The fact that he was already running Brembana CNC workcentres made him favour a waterjet from the same company, especially as the manufacturers offered him a good deal. “It seemed a very established machine, even though it has only recently been updated, so it has the latest technology in the market.”

Like most waterjet users, Marble Ideas has found the running costs are higher than expected – it has found the £100 focusing tubes need to be replaced weekly.

The waterjet is a response to the continuing development of new materials in the interiors market. Most of Marble Ideas worktops and higher end bathrooms go into developments and conversions inside the M25 and the others are not far outside it.

That was one of the reasons for moving to premises opposite a railway station and investing in Prodim and Laser Products digital templaters. The Laser Products templater, in particular, is compact and light and can easily be taken to projects in London on the train, while the Prodim Proliner tends to be used in the factory for digitising the physical templates brought in by other templaters and fitters that Marble Ideas manufactures for.

Apart from making worktops for other fitters, Marble Ideas deals almost entirely with kitchen companies, rather than directly with developers or consumers, which is a strategy Steve Buck has found beneficial. He pulled out of tiling 10 years ago and has no inclination to return it. Neither does he see any necessity to explore other areas of the stone market.

A year ago Steve was even prepared to leave it to others to work out the finer points of working sintered and porcelain surfaces, but he has now decided he was going to get left behind if he did not include them in his repertoire. And if they turn out to be as good for business as quartz has been, they will make a major contribution towards the future expansion of Marble Ideas.

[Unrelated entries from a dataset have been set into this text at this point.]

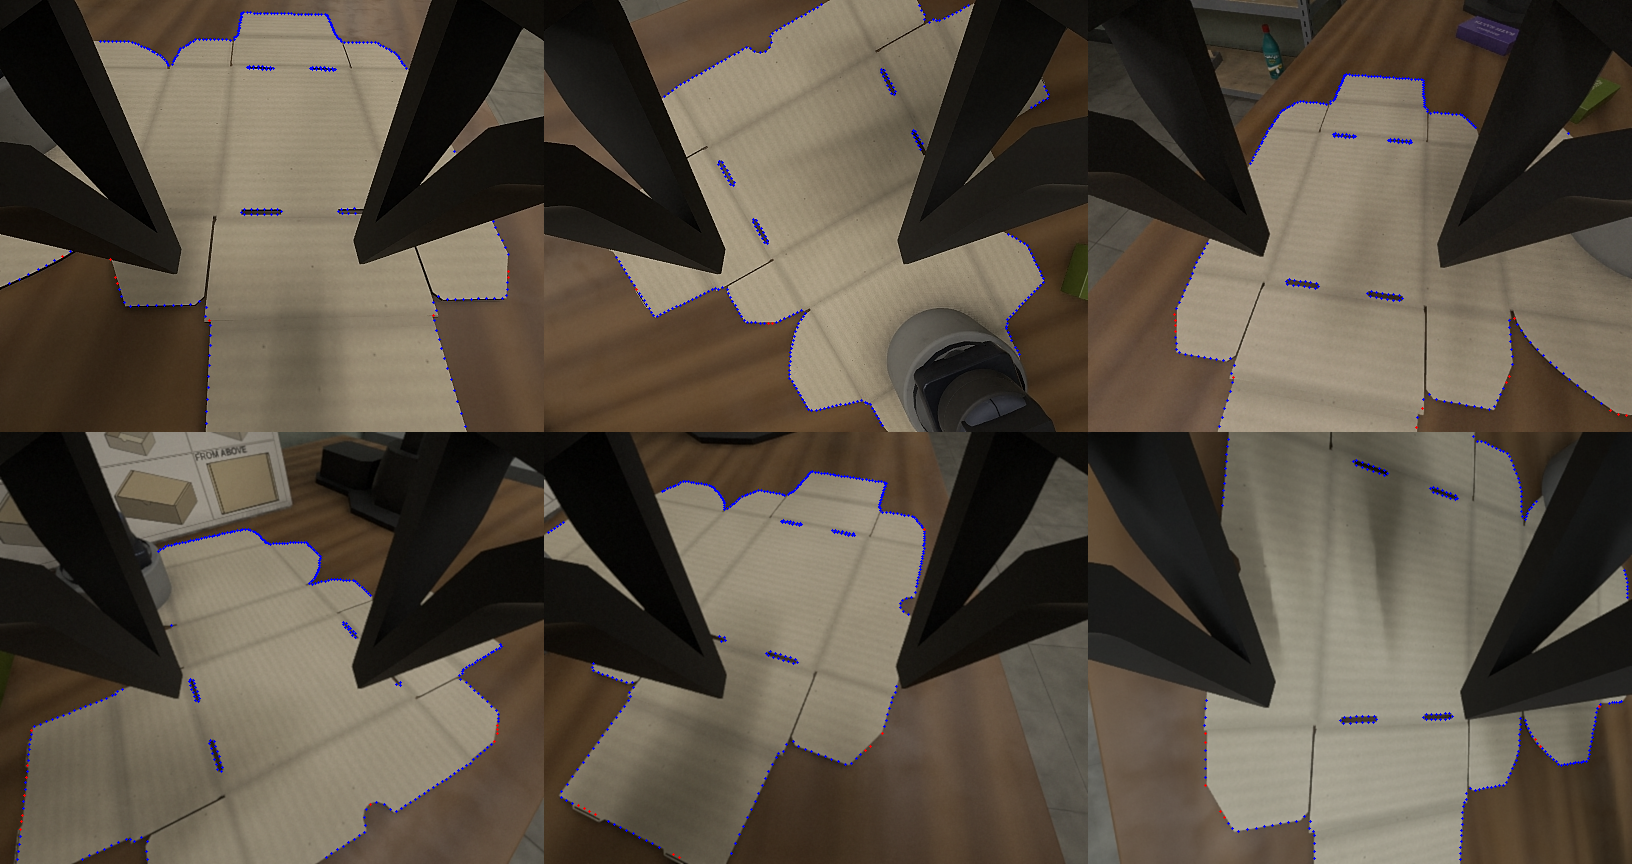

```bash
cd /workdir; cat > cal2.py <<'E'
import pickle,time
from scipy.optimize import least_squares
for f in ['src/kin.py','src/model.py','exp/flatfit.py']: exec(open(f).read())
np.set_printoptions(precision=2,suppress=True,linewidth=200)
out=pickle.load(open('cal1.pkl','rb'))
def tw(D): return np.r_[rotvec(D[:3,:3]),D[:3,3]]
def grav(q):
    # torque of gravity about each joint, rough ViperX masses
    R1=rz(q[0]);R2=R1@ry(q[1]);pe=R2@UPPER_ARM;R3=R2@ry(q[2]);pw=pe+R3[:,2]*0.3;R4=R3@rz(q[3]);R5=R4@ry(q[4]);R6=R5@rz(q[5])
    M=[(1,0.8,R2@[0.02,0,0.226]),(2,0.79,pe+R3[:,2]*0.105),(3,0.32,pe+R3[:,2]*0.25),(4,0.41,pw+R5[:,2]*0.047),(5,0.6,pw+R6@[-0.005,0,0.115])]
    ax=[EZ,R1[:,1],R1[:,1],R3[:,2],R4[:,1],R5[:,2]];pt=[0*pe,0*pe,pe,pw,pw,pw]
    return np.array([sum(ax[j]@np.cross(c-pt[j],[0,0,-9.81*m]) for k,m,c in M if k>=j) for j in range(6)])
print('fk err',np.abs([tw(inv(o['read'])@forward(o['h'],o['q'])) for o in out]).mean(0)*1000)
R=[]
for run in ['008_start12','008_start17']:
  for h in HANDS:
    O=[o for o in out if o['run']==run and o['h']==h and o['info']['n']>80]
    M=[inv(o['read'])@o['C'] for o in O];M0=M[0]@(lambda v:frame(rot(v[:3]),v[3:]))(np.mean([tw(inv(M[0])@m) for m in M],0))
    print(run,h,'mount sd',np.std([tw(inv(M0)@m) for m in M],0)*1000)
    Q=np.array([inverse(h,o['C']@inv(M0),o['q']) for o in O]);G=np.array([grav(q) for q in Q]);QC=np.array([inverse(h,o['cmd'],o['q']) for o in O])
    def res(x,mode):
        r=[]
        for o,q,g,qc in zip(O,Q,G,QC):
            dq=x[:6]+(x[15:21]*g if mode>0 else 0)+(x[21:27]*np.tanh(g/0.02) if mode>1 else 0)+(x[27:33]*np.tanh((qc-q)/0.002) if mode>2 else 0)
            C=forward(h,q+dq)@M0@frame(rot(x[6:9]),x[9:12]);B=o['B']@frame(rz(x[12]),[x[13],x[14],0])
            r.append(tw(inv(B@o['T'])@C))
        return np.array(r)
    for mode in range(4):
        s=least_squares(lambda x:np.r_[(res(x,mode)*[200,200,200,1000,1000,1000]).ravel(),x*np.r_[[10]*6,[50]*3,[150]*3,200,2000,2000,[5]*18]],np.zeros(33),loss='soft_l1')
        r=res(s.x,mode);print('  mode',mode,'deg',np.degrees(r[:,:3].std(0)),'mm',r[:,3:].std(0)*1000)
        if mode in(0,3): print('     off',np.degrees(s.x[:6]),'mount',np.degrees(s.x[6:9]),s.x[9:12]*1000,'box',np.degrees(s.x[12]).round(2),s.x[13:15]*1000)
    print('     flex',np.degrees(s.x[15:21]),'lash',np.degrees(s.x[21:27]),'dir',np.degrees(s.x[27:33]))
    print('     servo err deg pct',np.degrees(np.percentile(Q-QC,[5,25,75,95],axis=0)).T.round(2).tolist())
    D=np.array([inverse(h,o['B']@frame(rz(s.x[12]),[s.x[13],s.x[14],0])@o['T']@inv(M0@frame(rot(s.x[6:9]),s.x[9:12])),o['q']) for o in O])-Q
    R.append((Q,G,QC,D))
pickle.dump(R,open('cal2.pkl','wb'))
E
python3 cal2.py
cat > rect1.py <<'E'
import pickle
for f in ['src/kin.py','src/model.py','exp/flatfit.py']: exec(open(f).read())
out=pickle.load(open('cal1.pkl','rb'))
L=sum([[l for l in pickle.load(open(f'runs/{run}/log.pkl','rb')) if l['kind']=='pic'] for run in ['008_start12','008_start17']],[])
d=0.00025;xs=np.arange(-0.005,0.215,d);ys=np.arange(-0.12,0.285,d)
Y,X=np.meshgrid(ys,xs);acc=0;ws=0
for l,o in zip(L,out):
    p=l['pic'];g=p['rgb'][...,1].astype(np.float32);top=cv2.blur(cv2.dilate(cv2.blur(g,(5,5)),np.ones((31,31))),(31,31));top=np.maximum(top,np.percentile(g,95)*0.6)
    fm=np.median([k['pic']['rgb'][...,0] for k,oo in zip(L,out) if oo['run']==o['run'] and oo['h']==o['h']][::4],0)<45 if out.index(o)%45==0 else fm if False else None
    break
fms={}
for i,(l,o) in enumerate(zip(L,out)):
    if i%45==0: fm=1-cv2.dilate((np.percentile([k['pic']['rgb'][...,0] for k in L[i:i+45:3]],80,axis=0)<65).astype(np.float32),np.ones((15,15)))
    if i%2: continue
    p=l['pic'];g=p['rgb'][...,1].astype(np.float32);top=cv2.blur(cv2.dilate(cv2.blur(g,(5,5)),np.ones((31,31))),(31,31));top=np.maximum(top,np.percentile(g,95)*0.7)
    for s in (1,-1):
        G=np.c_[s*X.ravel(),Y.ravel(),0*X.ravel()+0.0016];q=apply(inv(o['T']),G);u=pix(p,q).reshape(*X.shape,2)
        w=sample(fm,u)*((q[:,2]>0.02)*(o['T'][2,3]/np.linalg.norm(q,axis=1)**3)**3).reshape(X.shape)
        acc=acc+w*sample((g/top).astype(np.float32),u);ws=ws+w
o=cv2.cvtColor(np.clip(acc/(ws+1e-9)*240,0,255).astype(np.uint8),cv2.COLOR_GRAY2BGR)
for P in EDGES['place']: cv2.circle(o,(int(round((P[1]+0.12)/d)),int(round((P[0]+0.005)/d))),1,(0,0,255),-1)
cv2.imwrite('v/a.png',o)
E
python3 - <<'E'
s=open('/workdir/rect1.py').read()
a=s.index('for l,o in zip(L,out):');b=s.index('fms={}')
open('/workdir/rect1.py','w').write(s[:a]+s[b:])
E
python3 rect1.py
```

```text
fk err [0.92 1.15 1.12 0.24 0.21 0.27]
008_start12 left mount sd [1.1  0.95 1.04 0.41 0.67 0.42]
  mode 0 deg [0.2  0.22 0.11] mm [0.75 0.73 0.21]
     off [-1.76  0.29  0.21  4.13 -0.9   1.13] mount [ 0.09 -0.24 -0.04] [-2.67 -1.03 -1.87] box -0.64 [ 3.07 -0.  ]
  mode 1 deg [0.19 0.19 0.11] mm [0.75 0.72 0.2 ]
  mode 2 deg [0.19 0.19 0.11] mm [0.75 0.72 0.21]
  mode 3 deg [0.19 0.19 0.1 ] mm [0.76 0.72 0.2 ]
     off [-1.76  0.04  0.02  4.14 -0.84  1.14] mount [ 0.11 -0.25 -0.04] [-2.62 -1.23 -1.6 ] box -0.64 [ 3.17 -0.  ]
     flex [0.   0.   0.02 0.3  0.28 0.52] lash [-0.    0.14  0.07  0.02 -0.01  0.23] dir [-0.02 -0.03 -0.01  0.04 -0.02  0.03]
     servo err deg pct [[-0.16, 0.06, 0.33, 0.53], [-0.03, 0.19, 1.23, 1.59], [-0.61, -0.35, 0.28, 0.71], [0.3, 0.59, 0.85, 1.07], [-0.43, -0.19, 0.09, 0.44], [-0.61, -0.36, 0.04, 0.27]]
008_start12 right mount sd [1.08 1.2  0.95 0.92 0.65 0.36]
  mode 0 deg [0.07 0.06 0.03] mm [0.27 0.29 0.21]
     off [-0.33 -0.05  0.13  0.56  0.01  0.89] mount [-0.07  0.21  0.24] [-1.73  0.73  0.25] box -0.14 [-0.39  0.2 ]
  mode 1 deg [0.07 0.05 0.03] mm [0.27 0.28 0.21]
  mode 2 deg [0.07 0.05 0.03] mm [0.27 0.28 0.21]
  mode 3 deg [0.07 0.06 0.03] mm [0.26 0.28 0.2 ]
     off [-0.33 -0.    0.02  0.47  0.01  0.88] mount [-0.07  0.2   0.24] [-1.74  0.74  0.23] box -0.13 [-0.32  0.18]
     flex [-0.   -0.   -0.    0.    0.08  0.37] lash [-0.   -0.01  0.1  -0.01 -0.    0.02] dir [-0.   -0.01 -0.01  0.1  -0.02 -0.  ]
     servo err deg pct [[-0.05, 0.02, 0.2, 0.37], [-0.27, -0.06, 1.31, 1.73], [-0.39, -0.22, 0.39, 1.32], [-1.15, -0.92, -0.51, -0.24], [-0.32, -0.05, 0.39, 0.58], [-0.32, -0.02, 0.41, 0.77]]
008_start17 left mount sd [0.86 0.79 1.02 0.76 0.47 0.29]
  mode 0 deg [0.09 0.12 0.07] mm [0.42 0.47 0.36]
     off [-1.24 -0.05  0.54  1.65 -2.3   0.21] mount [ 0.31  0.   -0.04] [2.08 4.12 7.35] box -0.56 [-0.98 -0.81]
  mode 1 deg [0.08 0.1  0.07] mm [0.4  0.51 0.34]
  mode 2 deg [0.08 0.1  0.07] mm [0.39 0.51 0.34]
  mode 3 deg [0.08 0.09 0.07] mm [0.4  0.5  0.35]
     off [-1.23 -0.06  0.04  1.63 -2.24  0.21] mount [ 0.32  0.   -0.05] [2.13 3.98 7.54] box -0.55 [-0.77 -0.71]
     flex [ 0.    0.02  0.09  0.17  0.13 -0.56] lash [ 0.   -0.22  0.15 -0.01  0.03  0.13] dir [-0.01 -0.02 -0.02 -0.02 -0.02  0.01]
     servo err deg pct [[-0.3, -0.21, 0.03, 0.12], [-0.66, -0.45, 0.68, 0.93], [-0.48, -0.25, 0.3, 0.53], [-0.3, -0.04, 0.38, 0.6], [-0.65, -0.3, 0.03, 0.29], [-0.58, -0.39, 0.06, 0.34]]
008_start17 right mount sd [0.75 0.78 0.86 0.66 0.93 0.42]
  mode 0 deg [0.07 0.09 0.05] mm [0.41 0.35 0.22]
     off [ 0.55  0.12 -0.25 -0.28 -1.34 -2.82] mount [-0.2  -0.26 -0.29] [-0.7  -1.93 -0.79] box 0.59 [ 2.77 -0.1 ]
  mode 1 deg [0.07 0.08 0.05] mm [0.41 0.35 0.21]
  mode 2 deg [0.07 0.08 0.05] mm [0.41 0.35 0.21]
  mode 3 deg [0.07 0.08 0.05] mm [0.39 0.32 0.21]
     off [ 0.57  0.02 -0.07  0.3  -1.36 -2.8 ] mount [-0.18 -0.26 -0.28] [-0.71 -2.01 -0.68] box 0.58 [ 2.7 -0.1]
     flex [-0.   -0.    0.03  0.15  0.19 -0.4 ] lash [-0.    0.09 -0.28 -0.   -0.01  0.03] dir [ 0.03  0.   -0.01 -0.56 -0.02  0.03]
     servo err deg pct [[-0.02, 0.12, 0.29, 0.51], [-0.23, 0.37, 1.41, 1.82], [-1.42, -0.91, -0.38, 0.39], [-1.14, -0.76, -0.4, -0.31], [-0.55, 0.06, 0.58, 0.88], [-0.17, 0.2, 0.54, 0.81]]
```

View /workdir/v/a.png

The majority of Stone Idea’s work has moved away from natural granite to engineered quartz, particularly Cosentino’s Silestone. Steve can see increasing demand for the new and quickly expanding range of man-made products, especially as more colours become available. Once again, it is Cosentino’s product, Dekton, that Marble Ideas favours. “It’s a question of learning the best way of processing it,” says Steve, who went to France with Cosentino to see how it was being fabricated there. He says he has not yet used a lot of it, but has had no problems with it.

As for Silestone, he is particularly enthusiastic about the new Eternal Marquina. “We have done a few reception desks in natural Marquina but if we could go the quartz route instead that would be fantastic.” He feels the same about Calacatta. Customers like the look but they don’t like the vulnerability of the material. If the look can be achieved without that vulnerability customers get a better deal, says Steve. “We have all started from the natural side but technology has taken over.”

Marble Ideas is one of Cosentino’s ‘Platinum’ fabricators and Steve says: “90% of everything we buy is from Cosentino.” “You have their 25-year guarantee, and their support and back-up is second to none. We’re very pleased with them.”

The expansion at Marble Ideas over the years has been steady rather than explosive. It continues on a manageable trajectory that Steve is happy to maintain. The company employs 35 people and the premises in Langley do not seem so big now all the new machinery has been installed, although there are no plans to move. The machinery so far installed has trebled the company’s production capability.

Inevitably there is some measure of uncertainty over how Brexit will pan out but so far, says Steve, the market seems strong. “We have a lot of enquiries; it looks onwards and upwards as we head into the next 25 years.”